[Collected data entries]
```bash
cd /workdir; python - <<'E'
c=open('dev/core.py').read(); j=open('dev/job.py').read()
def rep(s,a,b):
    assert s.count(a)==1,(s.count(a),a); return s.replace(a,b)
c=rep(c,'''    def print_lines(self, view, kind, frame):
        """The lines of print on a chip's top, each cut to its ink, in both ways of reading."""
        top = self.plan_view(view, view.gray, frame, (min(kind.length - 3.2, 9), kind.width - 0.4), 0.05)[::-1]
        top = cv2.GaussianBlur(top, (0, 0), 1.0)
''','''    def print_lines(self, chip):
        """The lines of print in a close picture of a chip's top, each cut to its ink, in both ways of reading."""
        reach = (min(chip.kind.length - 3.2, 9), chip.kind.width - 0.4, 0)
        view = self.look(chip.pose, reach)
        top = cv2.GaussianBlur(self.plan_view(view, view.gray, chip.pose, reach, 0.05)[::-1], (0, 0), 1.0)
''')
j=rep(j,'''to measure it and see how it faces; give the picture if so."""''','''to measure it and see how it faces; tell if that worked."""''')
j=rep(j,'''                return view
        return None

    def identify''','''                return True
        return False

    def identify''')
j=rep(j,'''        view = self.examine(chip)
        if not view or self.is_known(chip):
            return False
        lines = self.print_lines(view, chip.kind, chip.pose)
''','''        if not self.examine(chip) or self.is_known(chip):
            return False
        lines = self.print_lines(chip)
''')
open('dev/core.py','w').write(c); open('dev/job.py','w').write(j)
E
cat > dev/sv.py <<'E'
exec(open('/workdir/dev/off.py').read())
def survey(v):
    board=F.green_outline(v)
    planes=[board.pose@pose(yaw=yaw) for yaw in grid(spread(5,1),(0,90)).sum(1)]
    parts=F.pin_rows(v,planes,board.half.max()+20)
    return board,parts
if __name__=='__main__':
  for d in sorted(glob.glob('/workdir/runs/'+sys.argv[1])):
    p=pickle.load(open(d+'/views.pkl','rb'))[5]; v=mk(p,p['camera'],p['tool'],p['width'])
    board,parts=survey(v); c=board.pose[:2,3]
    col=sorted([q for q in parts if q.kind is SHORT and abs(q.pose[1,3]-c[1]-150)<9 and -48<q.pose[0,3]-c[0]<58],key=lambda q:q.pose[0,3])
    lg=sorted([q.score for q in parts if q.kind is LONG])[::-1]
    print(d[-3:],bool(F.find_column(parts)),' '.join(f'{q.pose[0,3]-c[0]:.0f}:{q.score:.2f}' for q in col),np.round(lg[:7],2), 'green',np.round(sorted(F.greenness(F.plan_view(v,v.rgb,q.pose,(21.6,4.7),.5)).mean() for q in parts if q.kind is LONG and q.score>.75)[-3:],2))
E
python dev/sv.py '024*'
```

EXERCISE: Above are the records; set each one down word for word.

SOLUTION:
```bash
cd /workdir; python - <<'E'
c=open('dev/core.py').read(); j=open('dev/job.py').read()
def rep(s,a,b):
    assert s.count(a)==1,(s.count(a),a); return s.replace(a,b)
c=rep(c,'''    def print_lines(self, view, kind, frame):
        """The lines of print on a chip's top, each cut to its ink, in both ways of reading."""
        top = self.plan_view(view, view.gray, frame, (min(kind.length - 3.2, 9), kind.width - 0.4), 0.05)[::-1]
        top = cv2.GaussianBlur(top, (0, 0), 1.0)
''','''    def print_lines(self, chip):
        """The lines of print in a close picture of a chip's top, each cut to its ink, in both ways of reading."""
        reach = (min(chip.kind.length - 3.2, 9), chip.kind.width - 0.4, 0)
        view = self.look(chip.pose, reach)
        top = cv2.GaussianBlur(self.plan_view(view, view.gray, chip.pose, reach, 0.05)[::-1], (0, 0), 1.0)
''')
j=rep(j,'''to measure it and see how it faces; give the picture if so."""''','''to measure it and see how it faces; tell if that worked."""''')
j=rep(j,'''                return view
        return None

    def identify''','''                return True
        return False

    def identify''')
j=rep(j,'''        view = self.examine(chip)
        if not view or self.is_known(chip):
            return False
        lines = self.print_lines(view, chip.kind, chip.pose)
''','''        if not self.examine(chip) or self.is_known(chip):
            return False
        lines = self.print_lines(chip)
''')
open('dev/core.py','w').write(c); open('dev/job.py','w').write(j)
E
cat > dev/sv.py <<'E'
exec(open('/workdir/dev/off.py').read())
def survey(v):
    board=F.green_outline(v)
    planes=[board.pose@pose(yaw=yaw) for yaw in grid(spread(5,1),(0,90)).sum(1)]
    parts=F.pin_rows(v,planes,board.half.max()+20)
    return board,parts
if __name__=='__main__':
  for d in sorted(glob.glob('/workdir/runs/'+sys.argv[1])):
    p=pickle.load(open(d+'/views.pkl','rb'))[5]; v=mk(p,p['camera'],p['tool'],p['width'])
    board,parts=survey(v); c=board.pose[:2,3]
    col=sorted([q for q in parts if q.kind is SHORT and abs(q.pose[1,3]-c[1]-150)<9 and -48<q.pose[0,3]-c[0]<58],key=lambda q:q.pose[0,3])
    lg=sorted([q.score for q in parts if q.kind is LONG])[::-1]
    print(d[-3:],bool(F.find_column(parts)),' '.join(f'{q.pose[0,3]-c[0]:.0f}:{q.score:.2f}' for q in col),np.round(lg[:7],2), 'green',np.round(sorted(F.greenness(F.plan_view(v,v.rgb,q.pose,(21.6,4.7),.5)).mean() for q in parts if q.kind is LONG and q.score>.75)[-3:],2))
E
python dev/sv.py '024*'
```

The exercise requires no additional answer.